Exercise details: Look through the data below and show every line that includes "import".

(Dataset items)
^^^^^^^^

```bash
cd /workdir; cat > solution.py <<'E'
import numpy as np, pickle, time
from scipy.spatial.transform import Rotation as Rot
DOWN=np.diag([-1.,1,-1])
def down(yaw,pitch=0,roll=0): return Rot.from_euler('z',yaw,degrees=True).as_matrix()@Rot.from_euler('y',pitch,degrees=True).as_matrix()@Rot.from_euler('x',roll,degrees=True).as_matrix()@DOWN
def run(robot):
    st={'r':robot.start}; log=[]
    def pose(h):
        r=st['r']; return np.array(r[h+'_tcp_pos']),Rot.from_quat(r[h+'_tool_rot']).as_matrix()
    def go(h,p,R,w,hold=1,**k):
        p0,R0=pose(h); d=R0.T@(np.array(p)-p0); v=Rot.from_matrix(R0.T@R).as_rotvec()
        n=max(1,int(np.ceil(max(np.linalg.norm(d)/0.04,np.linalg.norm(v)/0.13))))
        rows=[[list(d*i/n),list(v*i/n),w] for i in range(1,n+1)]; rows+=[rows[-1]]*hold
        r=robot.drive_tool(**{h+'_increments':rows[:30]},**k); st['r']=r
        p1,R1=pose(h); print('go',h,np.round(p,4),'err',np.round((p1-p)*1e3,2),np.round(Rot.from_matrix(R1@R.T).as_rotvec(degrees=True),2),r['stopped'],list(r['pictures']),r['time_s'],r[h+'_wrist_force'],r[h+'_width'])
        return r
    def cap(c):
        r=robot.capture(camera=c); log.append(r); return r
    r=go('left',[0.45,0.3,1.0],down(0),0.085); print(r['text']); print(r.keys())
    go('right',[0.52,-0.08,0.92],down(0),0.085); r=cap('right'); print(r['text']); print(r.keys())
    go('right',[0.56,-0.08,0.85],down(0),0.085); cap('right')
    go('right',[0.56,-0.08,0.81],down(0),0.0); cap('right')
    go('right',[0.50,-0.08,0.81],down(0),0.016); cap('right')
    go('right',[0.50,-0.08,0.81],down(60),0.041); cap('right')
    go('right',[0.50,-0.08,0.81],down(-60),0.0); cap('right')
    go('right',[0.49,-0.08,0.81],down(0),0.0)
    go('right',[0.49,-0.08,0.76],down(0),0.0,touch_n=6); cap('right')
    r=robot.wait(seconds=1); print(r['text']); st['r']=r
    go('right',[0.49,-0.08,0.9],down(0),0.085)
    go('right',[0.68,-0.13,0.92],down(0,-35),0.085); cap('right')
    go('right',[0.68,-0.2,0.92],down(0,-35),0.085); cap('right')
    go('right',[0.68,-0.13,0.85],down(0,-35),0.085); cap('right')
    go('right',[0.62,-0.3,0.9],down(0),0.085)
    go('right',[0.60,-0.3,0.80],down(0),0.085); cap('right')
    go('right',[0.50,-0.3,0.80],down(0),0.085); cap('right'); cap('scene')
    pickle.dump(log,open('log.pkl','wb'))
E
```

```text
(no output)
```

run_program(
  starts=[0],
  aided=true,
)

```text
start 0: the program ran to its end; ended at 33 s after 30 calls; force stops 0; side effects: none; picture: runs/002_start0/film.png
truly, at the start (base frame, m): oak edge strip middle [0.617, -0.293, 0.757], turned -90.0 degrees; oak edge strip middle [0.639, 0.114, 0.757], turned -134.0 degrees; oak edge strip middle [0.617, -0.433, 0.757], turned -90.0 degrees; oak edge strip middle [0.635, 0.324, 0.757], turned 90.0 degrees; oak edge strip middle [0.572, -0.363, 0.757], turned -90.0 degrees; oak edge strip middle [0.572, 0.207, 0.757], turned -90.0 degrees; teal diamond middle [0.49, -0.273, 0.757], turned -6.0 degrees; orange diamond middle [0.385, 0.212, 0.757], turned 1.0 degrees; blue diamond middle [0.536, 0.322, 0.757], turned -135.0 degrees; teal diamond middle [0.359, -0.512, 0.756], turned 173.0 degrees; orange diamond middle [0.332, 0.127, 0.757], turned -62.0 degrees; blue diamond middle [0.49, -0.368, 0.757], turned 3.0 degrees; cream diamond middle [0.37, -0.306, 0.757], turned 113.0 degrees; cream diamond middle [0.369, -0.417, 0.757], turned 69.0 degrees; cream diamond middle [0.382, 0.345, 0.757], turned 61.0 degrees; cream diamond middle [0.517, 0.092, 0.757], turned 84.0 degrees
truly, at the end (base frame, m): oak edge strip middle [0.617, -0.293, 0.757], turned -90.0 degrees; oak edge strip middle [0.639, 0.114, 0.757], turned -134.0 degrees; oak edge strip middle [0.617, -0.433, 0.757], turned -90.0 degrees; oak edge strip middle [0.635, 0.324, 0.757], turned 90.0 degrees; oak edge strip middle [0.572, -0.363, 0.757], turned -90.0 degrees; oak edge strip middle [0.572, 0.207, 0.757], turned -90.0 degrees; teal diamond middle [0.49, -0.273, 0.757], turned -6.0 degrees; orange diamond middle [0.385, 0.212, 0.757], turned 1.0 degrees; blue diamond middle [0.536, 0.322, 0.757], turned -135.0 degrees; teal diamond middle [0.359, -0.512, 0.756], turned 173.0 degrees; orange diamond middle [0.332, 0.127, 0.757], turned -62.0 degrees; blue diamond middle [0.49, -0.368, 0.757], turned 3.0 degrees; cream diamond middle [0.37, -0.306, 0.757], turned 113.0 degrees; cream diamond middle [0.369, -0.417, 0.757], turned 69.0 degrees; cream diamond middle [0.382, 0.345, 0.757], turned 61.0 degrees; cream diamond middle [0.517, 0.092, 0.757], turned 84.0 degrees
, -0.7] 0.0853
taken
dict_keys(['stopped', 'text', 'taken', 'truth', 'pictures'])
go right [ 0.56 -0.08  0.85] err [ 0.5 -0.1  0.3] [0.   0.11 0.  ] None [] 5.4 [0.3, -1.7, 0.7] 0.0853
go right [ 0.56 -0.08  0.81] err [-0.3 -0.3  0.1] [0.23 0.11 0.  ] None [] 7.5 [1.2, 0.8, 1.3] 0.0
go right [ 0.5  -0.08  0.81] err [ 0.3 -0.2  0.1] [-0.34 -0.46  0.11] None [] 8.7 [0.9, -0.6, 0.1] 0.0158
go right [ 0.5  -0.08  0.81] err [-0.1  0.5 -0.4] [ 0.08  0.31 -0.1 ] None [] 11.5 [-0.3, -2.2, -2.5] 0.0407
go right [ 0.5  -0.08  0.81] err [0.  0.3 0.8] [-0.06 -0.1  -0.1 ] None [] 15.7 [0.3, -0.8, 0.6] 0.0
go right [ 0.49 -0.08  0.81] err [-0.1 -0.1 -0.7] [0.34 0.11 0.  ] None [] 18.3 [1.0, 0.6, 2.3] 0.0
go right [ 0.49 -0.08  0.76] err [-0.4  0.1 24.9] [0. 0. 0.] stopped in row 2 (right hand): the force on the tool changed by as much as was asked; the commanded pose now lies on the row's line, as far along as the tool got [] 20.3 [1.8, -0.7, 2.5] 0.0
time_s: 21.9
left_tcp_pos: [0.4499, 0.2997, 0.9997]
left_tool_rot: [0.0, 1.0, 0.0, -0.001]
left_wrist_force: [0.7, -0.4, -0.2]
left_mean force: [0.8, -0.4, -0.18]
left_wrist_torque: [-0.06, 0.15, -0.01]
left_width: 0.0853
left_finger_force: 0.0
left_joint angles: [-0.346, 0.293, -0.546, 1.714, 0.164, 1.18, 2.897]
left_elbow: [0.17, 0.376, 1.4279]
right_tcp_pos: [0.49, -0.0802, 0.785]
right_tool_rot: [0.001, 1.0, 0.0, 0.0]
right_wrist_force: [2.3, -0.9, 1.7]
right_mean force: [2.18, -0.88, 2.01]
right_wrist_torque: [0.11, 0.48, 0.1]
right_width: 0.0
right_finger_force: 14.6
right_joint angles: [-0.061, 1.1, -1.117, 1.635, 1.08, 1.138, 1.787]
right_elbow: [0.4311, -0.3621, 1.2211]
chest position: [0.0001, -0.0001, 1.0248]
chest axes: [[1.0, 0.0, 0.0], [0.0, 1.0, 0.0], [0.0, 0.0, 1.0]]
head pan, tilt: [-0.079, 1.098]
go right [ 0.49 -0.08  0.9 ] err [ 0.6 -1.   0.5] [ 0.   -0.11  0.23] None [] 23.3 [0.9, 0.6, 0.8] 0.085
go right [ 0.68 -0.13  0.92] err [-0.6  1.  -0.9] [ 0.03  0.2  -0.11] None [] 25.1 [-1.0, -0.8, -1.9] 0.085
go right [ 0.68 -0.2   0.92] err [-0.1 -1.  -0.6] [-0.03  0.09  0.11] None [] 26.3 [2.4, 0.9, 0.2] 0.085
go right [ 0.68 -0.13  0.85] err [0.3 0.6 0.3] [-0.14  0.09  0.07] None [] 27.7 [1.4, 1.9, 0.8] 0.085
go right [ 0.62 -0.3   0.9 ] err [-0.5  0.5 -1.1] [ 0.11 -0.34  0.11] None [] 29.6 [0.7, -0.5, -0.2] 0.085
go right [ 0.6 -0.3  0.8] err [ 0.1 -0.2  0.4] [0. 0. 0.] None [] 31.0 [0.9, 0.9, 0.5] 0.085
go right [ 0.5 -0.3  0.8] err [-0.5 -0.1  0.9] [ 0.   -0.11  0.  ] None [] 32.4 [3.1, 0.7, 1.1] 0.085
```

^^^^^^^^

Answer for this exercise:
import numpy as np, pickle, time
from scipy.spatial.transform import Rotation as Rot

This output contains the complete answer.